TÜSEV, bağışçılık alanında en güncel verilerin yer aldığı ?Türkiye?de Bireysel Bağışçılık ve Hayırseverlik Araştırması?nı yayınladı
Türkiye’de hayırseverlik algısı, bireysel bağışçılık alanındaki eğilimler, bağış yapılan alanlar ve bağış yapma motivasyonları gibi birçok konunun ele alındığı “Türkiye’de Bireysel Bağışçılık ve Hayırseverlik Araştırması” yayınlandı. Araştırmanın sonuçlarına göre Türkiye’de sene içinde yapılan tüm bireysel yardım ve bağışların kişi başı toplamı yaklaşık 228 TL ancak bu bağışların sadece 16,7 TL’si sivil toplum kuruluşlarının (STK) da arasında yer aldığı kurumlara yapılıyor.
Türkiye Üçüncü Sektör Vakfı (TÜSEV) tarafından yayınlanan Araştırma, Prof. Ali Çarkoğlu ve Yrd. Doç. Selim Erdem Aytaç liderliğinde Koç Üniversitesi Saha Araştırmaları Merkezi tarafından Türkiye’nin 68 ilinde toplam 2 bin 495 kişinin katılımıyla gerçekleştirildi. Anadolu Vakfı, Aydın Doğan Vakfı, ENKA Vakfı, Hüsnü M. Özyeğin Vakfı, Sabancı Vakfı ve Vehbi Koç Vakfı desteğiyle yürütülen “Türkiye’de Bireysel Bağışçılık ve Hayırseverlik Araştırması”, bireysel bağışçılığın ve hayırseverliğin mevcut durumunu güncel veriler eşliğinde ortaya koyuyor. Raporda son 10 yılda bağışçılık alanında gözlemlenen değişimler karşılaştırmalı olarak sunuluyor.
Kişi başı bireysel bağış ve yardım miktarı: 228 TL
Araştırma sonuçlarına göre Türkiye’de bir yılda yapılan tüm yardım ve bağışların toplamı kişi başı yaklaşık 228 TL. Bu miktarın 209,6 TL’si doğrudan yardım (dilencilere, fitre, zekat, akrabalara, diğer kişilere, komşulara) olarak yapılırken, 16,7 TL’si kurumlara ve 2 TL’si zorunlu bağış olarak yapılıyor.
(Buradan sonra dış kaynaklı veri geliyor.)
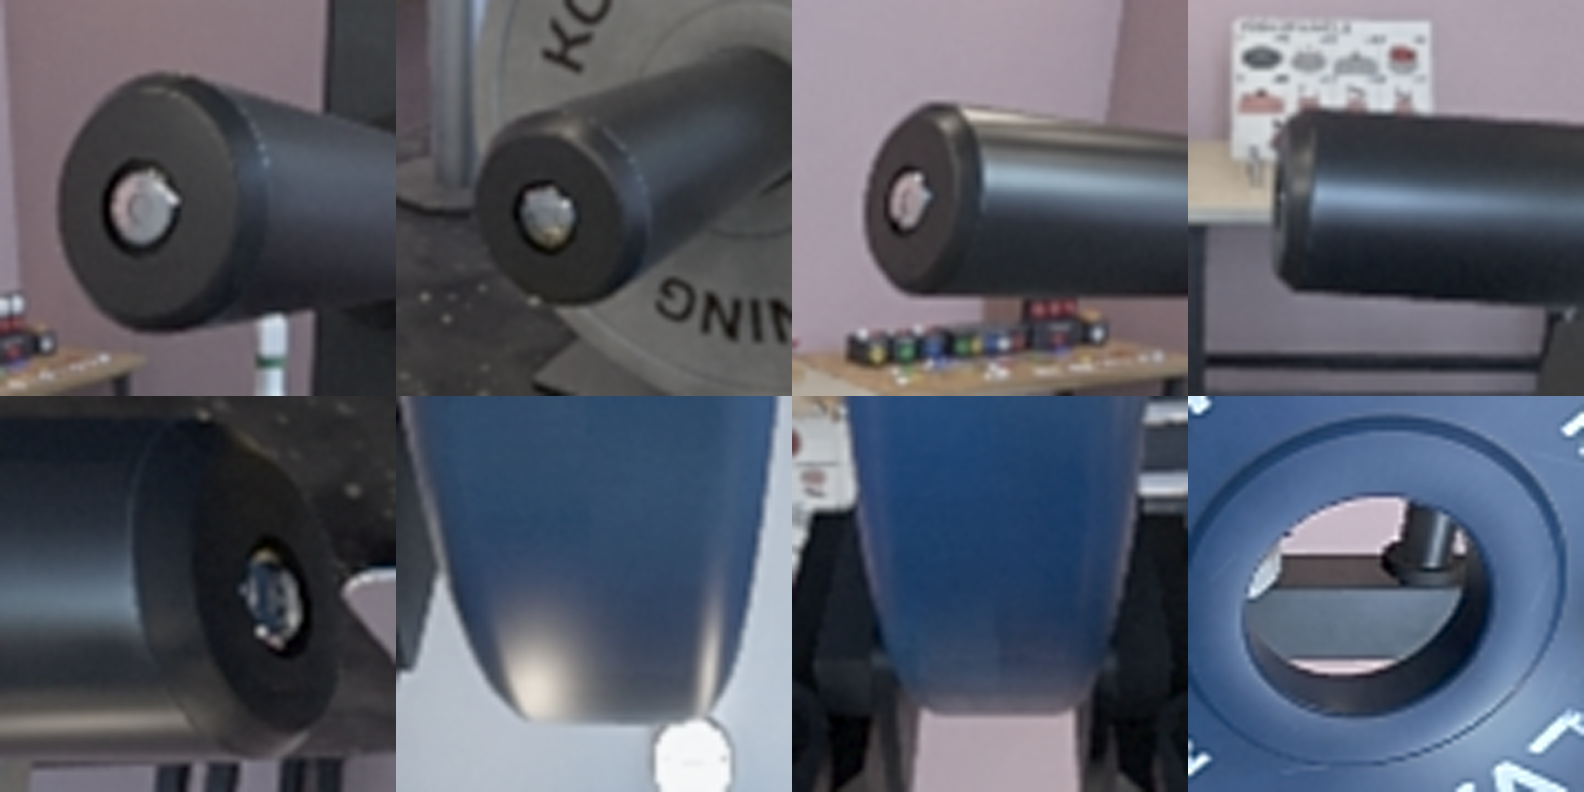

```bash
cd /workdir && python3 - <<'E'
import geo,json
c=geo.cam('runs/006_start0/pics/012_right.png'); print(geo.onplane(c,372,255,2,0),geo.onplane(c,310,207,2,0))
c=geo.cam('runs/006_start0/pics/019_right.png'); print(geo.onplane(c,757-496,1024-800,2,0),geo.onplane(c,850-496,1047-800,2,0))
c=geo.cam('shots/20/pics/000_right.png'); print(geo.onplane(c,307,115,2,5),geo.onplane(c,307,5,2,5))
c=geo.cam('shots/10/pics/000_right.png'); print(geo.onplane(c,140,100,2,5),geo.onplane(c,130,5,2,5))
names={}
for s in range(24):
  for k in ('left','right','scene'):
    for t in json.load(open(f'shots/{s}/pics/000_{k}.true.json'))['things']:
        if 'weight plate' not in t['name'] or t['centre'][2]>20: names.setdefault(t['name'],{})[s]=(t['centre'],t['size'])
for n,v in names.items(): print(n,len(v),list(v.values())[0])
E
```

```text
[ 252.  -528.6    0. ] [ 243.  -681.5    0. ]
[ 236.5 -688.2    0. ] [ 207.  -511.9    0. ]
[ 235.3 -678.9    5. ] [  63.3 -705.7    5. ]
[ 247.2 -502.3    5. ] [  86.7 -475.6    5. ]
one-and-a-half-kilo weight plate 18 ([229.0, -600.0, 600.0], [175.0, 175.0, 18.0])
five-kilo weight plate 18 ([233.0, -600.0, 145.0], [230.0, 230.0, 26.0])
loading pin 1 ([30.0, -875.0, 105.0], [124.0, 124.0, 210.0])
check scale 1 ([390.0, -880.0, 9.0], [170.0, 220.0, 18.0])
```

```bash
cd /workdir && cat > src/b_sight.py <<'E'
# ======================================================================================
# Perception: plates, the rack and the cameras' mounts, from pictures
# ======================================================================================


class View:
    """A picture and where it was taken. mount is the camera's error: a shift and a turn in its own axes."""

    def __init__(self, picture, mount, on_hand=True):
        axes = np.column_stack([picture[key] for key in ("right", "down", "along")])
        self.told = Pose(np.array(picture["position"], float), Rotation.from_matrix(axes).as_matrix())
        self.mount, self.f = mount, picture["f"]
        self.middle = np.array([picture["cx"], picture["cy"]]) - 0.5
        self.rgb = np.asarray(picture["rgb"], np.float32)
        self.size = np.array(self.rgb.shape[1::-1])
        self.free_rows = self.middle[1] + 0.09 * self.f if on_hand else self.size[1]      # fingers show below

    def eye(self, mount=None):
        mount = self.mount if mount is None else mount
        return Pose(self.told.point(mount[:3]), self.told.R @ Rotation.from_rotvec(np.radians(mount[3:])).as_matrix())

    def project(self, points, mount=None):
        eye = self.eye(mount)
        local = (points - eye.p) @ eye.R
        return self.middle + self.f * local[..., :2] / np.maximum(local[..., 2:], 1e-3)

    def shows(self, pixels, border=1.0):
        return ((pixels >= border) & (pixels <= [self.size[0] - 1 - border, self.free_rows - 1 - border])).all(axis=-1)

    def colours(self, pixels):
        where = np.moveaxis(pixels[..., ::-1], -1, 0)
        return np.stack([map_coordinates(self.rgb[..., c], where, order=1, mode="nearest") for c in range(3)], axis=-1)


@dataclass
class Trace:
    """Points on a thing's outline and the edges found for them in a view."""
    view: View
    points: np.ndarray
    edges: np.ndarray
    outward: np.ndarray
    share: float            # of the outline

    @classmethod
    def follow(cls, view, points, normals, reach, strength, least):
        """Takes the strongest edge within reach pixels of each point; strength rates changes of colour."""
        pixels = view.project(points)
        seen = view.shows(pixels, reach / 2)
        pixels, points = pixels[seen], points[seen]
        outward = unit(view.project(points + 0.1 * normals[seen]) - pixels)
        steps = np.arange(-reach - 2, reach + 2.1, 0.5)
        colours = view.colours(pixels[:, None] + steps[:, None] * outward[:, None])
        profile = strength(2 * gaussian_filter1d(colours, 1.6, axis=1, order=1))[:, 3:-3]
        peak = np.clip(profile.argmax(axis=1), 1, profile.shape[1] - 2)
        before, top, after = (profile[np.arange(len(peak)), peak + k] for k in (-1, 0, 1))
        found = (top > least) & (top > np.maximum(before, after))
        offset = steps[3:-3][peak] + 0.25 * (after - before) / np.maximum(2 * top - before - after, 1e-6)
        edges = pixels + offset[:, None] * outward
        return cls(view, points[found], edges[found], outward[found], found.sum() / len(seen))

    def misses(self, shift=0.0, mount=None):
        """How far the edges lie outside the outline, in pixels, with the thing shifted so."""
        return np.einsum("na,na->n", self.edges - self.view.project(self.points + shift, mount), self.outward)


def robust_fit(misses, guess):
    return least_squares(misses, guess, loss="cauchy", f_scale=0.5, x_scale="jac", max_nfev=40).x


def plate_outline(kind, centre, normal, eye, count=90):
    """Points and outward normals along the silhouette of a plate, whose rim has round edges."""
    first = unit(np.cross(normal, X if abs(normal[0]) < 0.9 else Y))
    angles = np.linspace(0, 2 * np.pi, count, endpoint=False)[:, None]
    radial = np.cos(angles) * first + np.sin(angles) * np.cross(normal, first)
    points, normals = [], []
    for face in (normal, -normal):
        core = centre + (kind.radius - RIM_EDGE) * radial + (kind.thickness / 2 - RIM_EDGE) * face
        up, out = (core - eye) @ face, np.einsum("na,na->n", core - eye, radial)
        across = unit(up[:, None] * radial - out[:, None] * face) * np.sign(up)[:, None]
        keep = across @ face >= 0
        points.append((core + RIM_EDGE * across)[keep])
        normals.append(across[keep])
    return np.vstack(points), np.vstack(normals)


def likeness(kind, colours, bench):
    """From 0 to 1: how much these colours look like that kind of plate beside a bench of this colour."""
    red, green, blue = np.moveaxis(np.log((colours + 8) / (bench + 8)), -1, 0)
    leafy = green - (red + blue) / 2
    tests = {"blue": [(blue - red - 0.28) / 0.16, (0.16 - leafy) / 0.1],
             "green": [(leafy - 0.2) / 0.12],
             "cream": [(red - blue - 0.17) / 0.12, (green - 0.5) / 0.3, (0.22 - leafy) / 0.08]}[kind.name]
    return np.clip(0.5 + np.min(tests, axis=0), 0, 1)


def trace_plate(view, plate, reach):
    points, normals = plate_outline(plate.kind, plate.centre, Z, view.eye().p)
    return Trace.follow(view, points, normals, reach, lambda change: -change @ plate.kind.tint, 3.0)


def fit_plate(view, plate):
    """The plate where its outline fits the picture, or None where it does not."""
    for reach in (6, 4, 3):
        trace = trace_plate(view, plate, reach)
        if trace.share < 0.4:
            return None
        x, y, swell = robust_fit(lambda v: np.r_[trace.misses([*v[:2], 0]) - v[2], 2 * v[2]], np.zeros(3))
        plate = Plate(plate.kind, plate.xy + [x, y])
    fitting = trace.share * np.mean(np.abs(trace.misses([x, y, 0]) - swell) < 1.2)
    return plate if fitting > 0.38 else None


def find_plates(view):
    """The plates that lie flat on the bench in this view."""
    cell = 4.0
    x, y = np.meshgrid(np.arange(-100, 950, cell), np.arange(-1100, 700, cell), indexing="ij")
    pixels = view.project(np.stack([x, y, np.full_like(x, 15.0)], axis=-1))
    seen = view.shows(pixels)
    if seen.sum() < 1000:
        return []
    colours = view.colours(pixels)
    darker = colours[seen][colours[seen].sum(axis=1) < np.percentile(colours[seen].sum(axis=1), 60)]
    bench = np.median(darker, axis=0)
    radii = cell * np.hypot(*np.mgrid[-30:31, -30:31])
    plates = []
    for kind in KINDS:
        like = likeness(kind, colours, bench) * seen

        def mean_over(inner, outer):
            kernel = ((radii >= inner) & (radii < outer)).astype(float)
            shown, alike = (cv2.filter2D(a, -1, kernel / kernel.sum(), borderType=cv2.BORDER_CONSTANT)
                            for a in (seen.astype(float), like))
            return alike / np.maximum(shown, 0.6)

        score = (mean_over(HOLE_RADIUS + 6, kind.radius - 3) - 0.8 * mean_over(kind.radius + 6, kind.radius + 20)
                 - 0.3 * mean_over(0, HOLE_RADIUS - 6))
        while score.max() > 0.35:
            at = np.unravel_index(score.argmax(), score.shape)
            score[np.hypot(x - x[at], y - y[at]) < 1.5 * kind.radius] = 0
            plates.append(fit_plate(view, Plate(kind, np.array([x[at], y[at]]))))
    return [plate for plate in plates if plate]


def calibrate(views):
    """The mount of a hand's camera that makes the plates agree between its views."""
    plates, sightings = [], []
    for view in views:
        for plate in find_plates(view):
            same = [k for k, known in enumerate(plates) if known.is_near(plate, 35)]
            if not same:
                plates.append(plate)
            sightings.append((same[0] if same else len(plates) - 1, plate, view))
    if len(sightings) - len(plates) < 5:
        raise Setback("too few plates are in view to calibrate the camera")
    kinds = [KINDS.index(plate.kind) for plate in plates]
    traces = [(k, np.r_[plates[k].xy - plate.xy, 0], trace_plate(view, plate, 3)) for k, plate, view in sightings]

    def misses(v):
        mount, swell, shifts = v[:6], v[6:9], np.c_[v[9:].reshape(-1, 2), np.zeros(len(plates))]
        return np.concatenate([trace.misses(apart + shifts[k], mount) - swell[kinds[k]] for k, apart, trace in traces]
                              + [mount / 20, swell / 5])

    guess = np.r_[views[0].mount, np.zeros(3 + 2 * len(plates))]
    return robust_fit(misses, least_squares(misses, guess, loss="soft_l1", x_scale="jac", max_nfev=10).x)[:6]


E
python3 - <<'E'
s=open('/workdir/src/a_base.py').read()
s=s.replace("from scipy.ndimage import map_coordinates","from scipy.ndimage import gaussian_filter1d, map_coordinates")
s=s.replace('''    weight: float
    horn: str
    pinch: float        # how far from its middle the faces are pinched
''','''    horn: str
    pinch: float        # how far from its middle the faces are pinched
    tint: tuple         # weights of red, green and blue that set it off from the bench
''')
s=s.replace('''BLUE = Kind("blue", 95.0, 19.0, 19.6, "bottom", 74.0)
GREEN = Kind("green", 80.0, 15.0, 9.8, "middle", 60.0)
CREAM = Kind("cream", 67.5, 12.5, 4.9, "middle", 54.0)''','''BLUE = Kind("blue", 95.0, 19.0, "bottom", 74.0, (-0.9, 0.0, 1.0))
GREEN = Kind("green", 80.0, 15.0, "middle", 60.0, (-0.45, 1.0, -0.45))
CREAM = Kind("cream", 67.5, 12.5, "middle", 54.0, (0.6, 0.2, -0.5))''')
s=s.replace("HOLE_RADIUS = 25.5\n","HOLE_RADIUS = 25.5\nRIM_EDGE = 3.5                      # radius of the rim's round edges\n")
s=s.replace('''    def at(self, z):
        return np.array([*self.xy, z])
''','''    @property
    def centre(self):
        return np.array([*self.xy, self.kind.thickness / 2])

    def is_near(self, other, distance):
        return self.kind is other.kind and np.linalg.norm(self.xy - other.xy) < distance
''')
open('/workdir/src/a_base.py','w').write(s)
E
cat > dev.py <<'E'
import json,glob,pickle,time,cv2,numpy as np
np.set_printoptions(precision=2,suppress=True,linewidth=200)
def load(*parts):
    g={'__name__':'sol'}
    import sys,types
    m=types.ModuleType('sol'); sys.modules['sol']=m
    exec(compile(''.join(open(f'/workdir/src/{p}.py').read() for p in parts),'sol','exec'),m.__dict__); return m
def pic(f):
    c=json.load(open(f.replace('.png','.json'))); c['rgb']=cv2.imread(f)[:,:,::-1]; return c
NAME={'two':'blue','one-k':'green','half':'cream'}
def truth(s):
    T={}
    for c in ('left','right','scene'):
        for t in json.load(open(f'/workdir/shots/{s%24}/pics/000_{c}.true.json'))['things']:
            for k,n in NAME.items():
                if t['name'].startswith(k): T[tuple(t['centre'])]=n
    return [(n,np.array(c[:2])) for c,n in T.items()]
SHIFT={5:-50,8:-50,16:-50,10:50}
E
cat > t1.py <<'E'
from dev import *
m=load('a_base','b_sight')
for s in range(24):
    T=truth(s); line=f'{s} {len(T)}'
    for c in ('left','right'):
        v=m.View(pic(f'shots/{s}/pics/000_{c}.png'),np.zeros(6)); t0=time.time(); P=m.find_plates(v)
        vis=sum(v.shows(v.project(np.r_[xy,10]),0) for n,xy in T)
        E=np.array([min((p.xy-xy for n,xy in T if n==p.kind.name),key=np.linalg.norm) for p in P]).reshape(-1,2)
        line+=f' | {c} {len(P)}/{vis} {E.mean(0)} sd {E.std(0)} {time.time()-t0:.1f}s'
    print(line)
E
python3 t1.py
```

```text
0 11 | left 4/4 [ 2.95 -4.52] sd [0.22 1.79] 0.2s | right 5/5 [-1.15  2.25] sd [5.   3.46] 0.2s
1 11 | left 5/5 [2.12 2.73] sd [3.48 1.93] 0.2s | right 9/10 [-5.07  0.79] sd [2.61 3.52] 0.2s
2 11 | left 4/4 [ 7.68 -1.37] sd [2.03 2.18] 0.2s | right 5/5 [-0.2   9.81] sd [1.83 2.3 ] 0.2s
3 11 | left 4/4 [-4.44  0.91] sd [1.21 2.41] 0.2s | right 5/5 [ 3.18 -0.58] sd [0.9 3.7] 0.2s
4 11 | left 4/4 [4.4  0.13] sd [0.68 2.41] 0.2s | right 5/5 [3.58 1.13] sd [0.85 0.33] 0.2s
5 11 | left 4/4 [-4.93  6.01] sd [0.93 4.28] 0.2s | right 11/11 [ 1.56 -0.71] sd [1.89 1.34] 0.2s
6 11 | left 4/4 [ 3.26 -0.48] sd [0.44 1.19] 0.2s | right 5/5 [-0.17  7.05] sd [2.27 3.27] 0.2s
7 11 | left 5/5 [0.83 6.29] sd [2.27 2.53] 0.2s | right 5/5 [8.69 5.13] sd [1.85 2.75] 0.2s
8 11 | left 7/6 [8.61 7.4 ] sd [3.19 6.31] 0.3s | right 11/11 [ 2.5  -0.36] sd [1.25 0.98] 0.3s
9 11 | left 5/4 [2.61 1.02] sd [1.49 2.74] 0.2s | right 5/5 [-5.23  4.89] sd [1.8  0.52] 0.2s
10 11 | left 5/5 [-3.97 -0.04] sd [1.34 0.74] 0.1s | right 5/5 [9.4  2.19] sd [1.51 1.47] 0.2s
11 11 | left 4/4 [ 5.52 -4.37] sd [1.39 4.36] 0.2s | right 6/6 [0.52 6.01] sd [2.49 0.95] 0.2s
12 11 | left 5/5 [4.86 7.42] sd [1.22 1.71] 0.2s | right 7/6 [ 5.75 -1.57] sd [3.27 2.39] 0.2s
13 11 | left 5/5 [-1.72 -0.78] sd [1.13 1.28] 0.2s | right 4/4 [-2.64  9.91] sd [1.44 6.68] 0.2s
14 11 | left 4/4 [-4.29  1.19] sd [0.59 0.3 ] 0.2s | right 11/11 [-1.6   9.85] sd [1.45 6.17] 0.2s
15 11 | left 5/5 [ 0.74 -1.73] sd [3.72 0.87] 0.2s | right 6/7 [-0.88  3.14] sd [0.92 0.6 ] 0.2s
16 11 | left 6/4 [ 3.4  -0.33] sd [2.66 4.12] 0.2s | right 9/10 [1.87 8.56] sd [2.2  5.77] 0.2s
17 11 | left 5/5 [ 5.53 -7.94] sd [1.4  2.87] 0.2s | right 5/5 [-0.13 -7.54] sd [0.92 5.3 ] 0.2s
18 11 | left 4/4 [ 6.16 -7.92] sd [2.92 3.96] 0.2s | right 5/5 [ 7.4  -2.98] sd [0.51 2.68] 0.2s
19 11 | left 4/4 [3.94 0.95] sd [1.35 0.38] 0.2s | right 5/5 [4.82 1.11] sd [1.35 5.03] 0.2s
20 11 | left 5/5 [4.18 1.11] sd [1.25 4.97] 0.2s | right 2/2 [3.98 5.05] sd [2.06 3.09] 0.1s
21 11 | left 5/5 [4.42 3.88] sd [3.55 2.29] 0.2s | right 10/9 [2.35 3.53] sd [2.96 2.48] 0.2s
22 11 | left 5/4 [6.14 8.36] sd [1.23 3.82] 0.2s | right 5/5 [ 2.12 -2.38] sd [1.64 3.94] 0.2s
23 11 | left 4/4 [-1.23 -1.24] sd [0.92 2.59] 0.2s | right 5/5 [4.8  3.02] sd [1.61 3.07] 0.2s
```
En yüksek miktarda yardımı ise 53,2 TL ile dilenciler alıyor. Türkiye’de bir yıl içinde yapılan tüm bireysel yardım ve bağışların toplamı 13,7 milyar TL olarak tahmin ediliyor. Bu tutar, 2014 Türkiye gayri safi yurt içi hasılasının (GSYİH) %0.8’ine denk geliyor. Bu oran Avrupa ve Amerika özelinde yapılan araştırmalarda görülen bağış oranlarına benzerlik gösterse de, bu ülkelerin aksine Türkiye’de bağışların sivil toplum kuruluşları aracılığıyla yapılmaması dikkat çekici bir veri olarak öne çıkıyor.
Hayırseverlik “yardım etmek” olarak algılanıyor
Araştırmanın sonuçlarına göre hayırseverlik kavramı vatandaşlar tarafından “yardım etmek” olarak algılanıyor ve hayırseverlik denince akla ilk olarak muhtaç ve yoksullara yardım, başkalarına yardım etmek ile para, gıda ve giyim yardımı geliyor. Hayırseverlik faaliyetlerinin yapılmasının nedenleri arasında dini vecibeleri yerine getirmek (%32.5), toplumsal gelenek ve görenekler (%20.4) ve topluma karşı hissedilen borç (%14.2) öne çıkıyor.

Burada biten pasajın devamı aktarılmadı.